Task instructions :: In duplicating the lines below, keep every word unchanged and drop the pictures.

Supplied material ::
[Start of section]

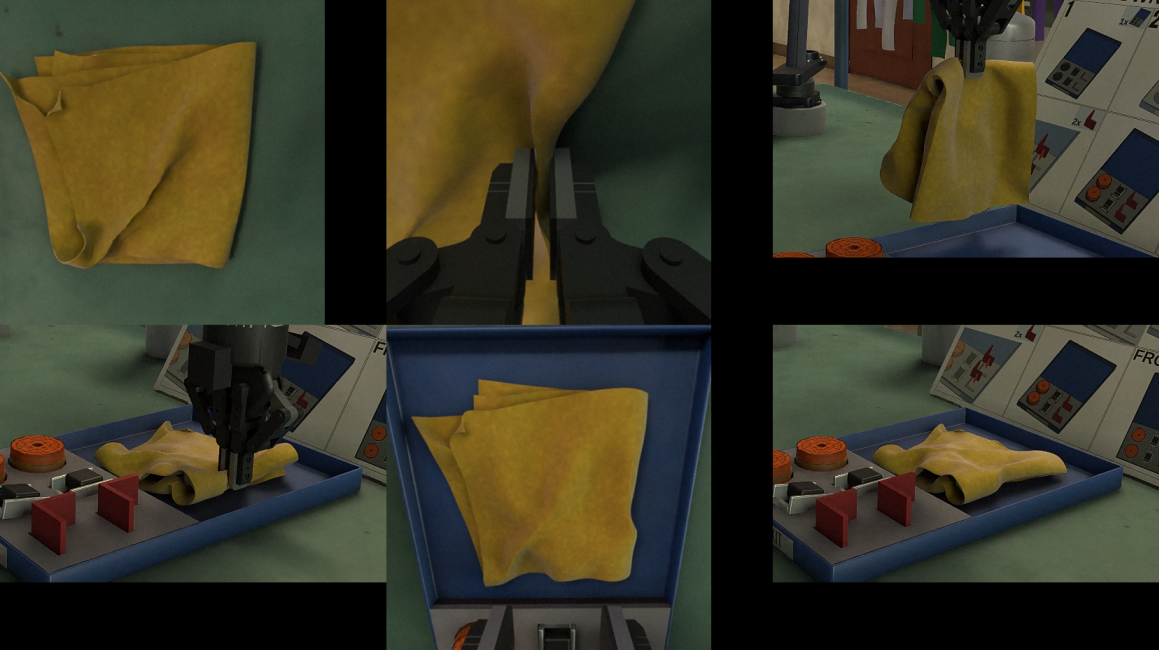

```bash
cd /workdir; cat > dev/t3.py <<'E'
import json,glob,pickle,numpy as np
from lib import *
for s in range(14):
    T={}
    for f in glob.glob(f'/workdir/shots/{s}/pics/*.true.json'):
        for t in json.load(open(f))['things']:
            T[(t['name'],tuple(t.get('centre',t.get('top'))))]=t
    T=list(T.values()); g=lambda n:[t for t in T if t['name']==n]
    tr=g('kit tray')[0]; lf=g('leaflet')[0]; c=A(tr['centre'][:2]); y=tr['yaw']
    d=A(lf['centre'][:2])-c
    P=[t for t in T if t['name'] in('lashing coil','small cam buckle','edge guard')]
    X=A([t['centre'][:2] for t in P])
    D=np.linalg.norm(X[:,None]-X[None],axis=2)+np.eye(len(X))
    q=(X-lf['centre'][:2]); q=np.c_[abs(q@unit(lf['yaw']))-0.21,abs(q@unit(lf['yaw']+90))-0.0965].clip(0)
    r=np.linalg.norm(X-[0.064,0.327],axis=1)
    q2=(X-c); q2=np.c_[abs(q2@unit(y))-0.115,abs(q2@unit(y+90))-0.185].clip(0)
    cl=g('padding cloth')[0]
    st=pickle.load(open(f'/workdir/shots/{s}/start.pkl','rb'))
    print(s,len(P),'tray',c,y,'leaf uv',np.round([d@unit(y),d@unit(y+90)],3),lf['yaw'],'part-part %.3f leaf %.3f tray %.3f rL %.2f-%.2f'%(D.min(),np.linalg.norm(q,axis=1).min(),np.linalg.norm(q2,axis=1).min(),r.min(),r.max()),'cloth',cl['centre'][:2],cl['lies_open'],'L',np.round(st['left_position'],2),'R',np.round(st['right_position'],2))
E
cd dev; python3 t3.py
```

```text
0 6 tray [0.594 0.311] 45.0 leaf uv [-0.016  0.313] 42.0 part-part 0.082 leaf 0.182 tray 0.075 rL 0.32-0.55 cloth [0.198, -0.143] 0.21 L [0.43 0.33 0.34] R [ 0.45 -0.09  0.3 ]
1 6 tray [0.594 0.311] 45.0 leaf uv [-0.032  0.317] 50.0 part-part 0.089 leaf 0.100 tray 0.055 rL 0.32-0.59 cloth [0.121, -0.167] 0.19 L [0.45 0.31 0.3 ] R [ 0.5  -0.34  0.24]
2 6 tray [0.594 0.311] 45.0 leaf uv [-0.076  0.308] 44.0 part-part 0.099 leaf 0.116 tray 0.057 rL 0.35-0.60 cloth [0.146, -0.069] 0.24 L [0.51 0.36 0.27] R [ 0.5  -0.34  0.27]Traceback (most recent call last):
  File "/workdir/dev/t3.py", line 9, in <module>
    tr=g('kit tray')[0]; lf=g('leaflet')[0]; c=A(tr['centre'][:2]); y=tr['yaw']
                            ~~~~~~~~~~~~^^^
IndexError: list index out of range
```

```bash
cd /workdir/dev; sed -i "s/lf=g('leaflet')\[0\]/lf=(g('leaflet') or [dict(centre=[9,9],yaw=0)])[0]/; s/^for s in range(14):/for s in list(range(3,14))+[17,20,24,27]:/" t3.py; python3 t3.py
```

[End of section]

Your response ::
```bash
cd /workdir; cat > dev/t3.py <<'E'
import json,glob,pickle,numpy as np
from lib import *
for s in range(14):
    T={}
    for f in glob.glob(f'/workdir/shots/{s}/pics/*.true.json'):
        for t in json.load(open(f))['things']:
            T[(t['name'],tuple(t.get('centre',t.get('top'))))]=t
    T=list(T.values()); g=lambda n:[t for t in T if t['name']==n]
    tr=g('kit tray')[0]; lf=g('leaflet')[0]; c=A(tr['centre'][:2]); y=tr['yaw']
    d=A(lf['centre'][:2])-c
    P=[t for t in T if t['name'] in('lashing coil','small cam buckle','edge guard')]
    X=A([t['centre'][:2] for t in P])
    D=np.linalg.norm(X[:,None]-X[None],axis=2)+np.eye(len(X))
    q=(X-lf['centre'][:2]); q=np.c_[abs(q@unit(lf['yaw']))-0.21,abs(q@unit(lf['yaw']+90))-0.0965].clip(0)
    r=np.linalg.norm(X-[0.064,0.327],axis=1)
    q2=(X-c); q2=np.c_[abs(q2@unit(y))-0.115,abs(q2@unit(y+90))-0.185].clip(0)
    cl=g('padding cloth')[0]
    st=pickle.load(open(f'/workdir/shots/{s}/start.pkl','rb'))
    print(s,len(P),'tray',c,y,'leaf uv',np.round([d@unit(y),d@unit(y+90)],3),lf['yaw'],'part-part %.3f leaf %.3f tray %.3f rL %.2f-%.2f'%(D.min(),np.linalg.norm(q,axis=1).min(),np.linalg.norm(q2,axis=1).min(),r.min(),r.max()),'cloth',cl['centre'][:2],cl['lies_open'],'L',np.round(st['left_position'],2),'R',np.round(st['right_position'],2))
E
cd dev; python3 t3.py
```

```text
0 6 tray [0.594 0.311] 45.0 leaf uv [-0.016  0.313] 42.0 part-part 0.082 leaf 0.182 tray 0.075 rL 0.32-0.55 cloth [0.198, -0.143] 0.21 L [0.43 0.33 0.34] R [ 0.45 -0.09  0.3 ]
1 6 tray [0.594 0.311] 45.0 leaf uv [-0.032  0.317] 50.0 part-part 0.089 leaf 0.100 tray 0.055 rL 0.32-0.59 cloth [0.121, -0.167] 0.19 L [0.45 0.31 0.3 ] R [ 0.5  -0.34  0.24]
2 6 tray [0.594 0.311] 45.0 leaf uv [-0.076  0.308] 44.0 part-part 0.099 leaf 0.116 tray 0.057 rL 0.35-0.60 cloth [0.146, -0.069] 0.24 L [0.51 0.36 0.27] R [ 0.5  -0.34  0.27]Traceback (most recent call last):
  File "/workdir/dev/t3.py", line 9, in <module>
    tr=g('kit tray')[0]; lf=g('leaflet')[0]; c=A(tr['centre'][:2]); y=tr['yaw']
                            ~~~~~~~~~~~~^^^
IndexError: list index out of range
```

```bash
cd /workdir/dev; sed -i "s/lf=g('leaflet')\[0\]/lf=(g('leaflet') or [dict(centre=[9,9],yaw=0)])[0]/; s/^for s in range(14):/for s in list(range(3,14))+[17,20,24,27]:/" t3.py; python3 t3.py
```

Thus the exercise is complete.